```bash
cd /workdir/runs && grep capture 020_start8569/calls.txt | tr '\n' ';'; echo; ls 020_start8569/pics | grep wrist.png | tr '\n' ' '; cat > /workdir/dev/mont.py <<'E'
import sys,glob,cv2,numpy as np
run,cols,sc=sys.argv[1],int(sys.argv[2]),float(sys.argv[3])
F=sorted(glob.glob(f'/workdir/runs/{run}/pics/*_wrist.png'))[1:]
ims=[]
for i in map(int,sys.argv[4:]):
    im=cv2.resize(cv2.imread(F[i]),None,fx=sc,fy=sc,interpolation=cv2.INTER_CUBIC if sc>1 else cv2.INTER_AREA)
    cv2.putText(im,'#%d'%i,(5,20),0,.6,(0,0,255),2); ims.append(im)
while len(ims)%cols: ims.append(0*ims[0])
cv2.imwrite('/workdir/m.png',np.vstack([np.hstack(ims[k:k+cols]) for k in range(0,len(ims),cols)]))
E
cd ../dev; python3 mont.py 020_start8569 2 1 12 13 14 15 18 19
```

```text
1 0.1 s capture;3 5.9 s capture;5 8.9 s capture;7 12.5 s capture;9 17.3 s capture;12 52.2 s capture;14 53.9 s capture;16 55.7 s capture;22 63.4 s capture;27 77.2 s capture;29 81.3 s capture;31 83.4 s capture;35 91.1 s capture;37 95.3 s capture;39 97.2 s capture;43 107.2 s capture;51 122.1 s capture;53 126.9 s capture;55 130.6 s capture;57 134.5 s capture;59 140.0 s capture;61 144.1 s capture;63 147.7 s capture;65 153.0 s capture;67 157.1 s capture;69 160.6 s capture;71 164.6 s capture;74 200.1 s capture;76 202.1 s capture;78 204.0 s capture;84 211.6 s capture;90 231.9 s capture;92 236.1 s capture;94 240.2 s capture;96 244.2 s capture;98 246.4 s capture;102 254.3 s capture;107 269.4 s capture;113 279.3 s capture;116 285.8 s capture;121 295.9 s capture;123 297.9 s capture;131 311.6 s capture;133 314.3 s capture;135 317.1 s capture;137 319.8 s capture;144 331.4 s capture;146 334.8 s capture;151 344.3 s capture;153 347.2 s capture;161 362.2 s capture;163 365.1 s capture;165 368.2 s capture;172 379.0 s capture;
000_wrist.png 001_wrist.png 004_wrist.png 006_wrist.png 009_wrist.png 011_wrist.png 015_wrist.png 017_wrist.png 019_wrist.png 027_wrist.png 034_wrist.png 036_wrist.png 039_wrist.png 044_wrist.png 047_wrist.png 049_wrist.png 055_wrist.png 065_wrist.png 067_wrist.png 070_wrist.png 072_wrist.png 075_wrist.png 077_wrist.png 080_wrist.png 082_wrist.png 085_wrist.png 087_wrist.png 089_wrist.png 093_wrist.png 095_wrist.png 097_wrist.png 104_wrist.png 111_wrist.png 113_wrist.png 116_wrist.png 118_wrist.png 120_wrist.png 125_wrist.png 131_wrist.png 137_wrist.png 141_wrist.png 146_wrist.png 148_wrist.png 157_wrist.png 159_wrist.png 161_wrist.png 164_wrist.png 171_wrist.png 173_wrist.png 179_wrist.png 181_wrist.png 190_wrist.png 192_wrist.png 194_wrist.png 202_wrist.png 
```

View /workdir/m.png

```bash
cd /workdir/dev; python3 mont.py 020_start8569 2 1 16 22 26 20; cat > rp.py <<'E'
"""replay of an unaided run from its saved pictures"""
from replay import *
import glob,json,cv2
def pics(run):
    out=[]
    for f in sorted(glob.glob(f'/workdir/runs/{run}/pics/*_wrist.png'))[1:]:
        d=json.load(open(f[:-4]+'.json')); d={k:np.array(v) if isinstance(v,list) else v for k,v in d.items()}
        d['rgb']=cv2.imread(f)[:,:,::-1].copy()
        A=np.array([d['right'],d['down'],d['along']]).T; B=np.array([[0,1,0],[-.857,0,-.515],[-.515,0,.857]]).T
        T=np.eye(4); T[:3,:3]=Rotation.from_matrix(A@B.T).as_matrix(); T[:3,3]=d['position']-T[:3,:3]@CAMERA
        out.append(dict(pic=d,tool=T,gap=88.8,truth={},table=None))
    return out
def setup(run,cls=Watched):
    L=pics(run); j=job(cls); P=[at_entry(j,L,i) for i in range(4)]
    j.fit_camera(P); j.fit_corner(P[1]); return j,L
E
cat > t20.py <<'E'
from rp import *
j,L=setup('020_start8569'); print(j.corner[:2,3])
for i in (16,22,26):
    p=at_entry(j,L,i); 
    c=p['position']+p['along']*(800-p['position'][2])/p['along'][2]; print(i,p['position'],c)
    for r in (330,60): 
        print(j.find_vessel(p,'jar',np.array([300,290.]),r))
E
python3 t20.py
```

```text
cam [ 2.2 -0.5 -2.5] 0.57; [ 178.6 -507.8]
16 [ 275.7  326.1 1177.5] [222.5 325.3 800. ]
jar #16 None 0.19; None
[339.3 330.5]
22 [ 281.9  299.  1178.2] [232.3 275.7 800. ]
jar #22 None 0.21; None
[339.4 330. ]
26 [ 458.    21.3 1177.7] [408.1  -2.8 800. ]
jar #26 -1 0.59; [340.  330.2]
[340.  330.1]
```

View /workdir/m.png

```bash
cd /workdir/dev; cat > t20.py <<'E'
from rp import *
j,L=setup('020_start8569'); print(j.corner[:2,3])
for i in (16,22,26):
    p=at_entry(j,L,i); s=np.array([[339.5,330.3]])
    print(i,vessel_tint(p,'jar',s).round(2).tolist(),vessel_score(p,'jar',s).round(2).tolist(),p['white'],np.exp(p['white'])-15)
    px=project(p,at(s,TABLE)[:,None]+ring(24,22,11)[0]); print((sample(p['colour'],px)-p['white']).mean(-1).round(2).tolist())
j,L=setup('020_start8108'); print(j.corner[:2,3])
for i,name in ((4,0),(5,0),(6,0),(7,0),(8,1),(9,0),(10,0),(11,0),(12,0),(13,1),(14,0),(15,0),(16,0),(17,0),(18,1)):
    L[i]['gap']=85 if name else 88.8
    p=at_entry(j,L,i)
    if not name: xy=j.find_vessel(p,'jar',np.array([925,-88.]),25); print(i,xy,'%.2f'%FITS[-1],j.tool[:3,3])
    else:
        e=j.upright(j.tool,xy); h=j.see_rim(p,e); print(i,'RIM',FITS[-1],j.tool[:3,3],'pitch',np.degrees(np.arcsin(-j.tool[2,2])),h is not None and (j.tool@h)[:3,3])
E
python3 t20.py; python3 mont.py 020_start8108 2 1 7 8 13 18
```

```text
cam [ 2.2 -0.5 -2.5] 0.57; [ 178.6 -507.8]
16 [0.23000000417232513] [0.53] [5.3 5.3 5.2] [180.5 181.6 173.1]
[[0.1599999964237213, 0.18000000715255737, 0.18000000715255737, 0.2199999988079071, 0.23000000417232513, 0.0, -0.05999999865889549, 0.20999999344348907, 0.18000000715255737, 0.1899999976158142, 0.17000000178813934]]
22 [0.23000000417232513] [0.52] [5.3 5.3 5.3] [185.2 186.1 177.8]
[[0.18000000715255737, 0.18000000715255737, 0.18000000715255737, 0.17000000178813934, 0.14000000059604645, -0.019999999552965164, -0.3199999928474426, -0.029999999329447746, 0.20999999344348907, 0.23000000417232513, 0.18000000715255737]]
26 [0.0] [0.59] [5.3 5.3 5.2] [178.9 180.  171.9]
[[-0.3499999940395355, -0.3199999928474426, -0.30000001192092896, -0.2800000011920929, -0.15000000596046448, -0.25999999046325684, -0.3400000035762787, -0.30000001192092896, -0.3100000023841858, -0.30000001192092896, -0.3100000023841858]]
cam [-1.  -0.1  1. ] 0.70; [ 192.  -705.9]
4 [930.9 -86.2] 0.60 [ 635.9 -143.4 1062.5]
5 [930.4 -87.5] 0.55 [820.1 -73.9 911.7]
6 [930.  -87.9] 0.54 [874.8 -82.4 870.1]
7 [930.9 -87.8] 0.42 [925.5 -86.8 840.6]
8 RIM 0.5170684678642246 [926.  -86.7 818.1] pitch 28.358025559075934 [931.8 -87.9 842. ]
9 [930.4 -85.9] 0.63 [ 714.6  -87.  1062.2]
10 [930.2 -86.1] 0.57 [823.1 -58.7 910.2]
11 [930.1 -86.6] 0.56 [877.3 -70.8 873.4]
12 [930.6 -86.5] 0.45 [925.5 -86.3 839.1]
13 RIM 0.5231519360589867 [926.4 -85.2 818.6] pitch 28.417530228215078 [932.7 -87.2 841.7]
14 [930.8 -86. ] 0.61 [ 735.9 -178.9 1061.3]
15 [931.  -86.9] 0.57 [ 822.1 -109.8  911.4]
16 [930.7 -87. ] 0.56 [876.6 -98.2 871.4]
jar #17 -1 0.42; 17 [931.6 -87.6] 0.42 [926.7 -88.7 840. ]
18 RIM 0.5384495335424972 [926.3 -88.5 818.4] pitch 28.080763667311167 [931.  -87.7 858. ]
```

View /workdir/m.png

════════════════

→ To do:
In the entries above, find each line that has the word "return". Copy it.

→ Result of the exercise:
    return out
    j.fit_camera(P); j.fit_corner(P[1]); return j,L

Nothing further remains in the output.